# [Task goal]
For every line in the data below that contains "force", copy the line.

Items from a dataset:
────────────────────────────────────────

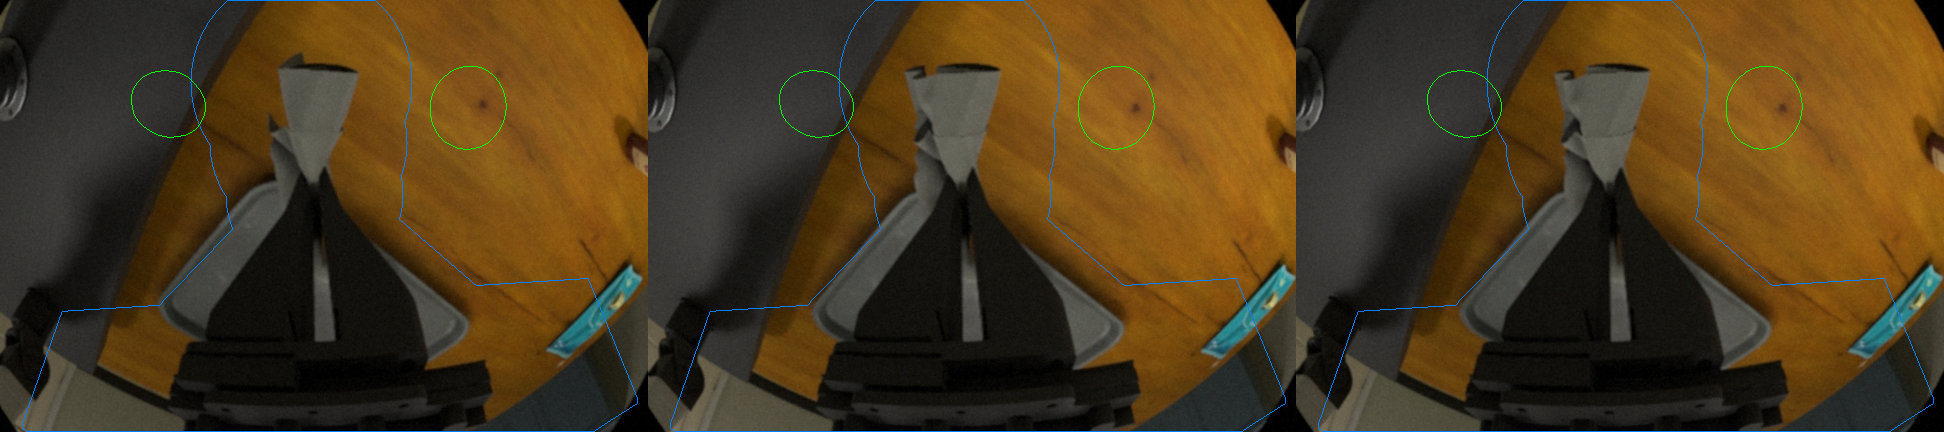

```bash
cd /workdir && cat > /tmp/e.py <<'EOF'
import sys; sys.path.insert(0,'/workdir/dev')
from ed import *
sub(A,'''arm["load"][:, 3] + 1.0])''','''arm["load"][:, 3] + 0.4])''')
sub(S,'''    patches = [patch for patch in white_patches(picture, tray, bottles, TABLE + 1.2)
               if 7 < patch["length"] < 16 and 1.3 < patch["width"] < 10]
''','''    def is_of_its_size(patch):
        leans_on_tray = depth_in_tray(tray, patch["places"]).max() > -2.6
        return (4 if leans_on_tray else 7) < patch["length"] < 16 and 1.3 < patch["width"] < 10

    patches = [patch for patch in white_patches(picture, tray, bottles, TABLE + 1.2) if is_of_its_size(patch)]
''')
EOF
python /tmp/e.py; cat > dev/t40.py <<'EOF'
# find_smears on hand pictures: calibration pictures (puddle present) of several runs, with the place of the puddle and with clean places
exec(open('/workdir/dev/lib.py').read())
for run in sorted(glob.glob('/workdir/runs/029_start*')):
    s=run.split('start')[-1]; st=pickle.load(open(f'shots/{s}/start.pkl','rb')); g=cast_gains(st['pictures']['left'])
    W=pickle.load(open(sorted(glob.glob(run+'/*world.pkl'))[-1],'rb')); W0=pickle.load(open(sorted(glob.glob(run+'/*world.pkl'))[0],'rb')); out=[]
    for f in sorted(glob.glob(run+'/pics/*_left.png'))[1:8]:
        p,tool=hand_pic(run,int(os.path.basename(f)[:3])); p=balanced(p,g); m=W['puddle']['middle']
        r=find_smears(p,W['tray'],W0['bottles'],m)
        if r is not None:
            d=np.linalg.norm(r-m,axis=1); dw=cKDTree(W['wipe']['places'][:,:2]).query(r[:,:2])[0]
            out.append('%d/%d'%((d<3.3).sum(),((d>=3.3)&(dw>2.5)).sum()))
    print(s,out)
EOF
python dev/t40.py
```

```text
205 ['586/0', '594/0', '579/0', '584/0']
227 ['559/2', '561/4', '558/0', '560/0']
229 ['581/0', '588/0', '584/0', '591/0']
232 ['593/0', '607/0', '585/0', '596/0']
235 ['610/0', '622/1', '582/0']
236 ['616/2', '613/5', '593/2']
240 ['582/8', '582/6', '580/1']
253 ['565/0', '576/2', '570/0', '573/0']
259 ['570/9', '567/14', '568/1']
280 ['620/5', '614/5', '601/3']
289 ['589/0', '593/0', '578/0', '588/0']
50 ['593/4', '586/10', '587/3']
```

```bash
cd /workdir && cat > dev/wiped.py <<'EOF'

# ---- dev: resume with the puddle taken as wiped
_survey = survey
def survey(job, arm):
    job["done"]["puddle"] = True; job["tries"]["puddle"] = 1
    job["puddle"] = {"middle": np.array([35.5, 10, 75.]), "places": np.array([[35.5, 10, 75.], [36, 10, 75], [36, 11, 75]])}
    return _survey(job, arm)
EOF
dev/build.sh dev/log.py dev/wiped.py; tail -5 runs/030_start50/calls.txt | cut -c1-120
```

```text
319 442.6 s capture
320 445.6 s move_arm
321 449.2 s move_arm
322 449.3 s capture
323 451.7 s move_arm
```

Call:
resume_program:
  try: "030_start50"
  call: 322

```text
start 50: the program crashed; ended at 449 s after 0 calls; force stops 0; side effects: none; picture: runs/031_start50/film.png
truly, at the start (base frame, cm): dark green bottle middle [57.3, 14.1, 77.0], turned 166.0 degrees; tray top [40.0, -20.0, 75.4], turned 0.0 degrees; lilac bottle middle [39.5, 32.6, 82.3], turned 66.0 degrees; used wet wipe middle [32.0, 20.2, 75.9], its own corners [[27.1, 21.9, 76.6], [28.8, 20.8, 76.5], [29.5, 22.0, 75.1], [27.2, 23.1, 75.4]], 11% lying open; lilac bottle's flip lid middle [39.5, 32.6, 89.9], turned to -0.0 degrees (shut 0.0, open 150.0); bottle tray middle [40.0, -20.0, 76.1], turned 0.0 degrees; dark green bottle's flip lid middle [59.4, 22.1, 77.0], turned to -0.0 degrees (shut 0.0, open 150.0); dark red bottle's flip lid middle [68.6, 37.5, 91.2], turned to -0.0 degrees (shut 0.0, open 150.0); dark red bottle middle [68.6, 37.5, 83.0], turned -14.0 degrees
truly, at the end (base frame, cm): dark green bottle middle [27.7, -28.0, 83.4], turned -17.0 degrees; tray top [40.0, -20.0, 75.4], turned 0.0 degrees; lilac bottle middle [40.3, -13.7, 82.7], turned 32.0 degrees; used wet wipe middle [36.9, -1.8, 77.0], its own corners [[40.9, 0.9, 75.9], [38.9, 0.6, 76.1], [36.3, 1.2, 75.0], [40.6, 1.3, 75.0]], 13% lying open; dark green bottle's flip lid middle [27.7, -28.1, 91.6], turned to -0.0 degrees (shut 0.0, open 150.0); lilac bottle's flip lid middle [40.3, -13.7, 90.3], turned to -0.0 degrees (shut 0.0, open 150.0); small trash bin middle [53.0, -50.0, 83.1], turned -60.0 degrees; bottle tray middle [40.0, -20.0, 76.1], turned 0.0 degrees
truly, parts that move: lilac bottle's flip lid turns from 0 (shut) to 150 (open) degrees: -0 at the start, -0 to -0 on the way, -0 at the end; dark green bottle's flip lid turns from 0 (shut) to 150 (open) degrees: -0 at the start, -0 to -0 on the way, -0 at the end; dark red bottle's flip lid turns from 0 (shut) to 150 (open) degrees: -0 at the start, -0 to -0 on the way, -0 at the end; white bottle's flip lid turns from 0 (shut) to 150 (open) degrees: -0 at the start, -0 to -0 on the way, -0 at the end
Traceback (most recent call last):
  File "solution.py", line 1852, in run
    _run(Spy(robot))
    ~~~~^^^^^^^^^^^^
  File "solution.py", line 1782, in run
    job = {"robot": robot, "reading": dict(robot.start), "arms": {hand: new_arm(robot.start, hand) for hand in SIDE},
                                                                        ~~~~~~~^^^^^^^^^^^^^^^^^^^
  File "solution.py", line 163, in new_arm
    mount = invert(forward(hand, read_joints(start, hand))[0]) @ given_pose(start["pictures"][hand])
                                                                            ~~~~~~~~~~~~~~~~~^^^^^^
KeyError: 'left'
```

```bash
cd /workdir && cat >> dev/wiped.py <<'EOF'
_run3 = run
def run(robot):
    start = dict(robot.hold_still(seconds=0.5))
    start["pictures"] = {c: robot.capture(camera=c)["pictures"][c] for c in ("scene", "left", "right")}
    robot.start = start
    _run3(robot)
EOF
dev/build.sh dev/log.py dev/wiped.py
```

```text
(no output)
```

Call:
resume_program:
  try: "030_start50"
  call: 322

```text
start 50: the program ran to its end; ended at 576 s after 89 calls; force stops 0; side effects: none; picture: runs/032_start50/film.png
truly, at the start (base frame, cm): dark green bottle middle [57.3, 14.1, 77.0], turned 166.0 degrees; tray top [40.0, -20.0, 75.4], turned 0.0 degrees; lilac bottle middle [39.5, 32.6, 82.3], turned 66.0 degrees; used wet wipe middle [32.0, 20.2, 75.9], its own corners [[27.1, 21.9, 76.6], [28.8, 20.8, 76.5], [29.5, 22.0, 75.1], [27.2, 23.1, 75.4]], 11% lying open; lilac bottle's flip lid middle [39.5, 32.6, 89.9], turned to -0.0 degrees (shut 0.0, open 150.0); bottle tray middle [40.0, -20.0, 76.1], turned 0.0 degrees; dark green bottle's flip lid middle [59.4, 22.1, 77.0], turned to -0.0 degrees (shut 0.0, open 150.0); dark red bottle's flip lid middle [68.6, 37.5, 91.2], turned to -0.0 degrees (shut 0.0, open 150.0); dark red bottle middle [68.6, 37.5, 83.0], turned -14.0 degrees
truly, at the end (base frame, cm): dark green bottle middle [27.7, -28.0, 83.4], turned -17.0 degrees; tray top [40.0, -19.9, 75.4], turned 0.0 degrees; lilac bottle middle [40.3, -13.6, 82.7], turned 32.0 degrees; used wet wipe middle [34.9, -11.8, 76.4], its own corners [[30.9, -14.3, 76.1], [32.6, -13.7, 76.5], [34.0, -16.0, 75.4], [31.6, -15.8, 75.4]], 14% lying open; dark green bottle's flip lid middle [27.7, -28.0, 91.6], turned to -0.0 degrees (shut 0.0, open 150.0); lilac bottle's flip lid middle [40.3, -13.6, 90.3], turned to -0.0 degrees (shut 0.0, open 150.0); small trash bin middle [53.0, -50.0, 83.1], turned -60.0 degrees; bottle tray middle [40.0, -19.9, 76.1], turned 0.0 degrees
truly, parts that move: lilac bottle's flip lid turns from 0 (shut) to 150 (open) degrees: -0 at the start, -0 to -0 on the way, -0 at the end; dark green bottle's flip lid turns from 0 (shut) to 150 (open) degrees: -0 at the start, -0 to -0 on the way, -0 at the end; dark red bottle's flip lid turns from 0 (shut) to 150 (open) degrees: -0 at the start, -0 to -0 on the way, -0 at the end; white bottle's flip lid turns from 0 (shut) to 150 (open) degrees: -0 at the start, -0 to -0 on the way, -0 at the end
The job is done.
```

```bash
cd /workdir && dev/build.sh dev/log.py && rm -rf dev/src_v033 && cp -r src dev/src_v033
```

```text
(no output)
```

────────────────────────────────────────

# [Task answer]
start 50: the program crashed; ended at 449 s after 0 calls; force stops 0; side effects: none; picture: runs/031_start50/film.png
start 50: the program ran to its end; ended at 576 s after 89 calls; force stops 0; side effects: none; picture: runs/032_start50/film.png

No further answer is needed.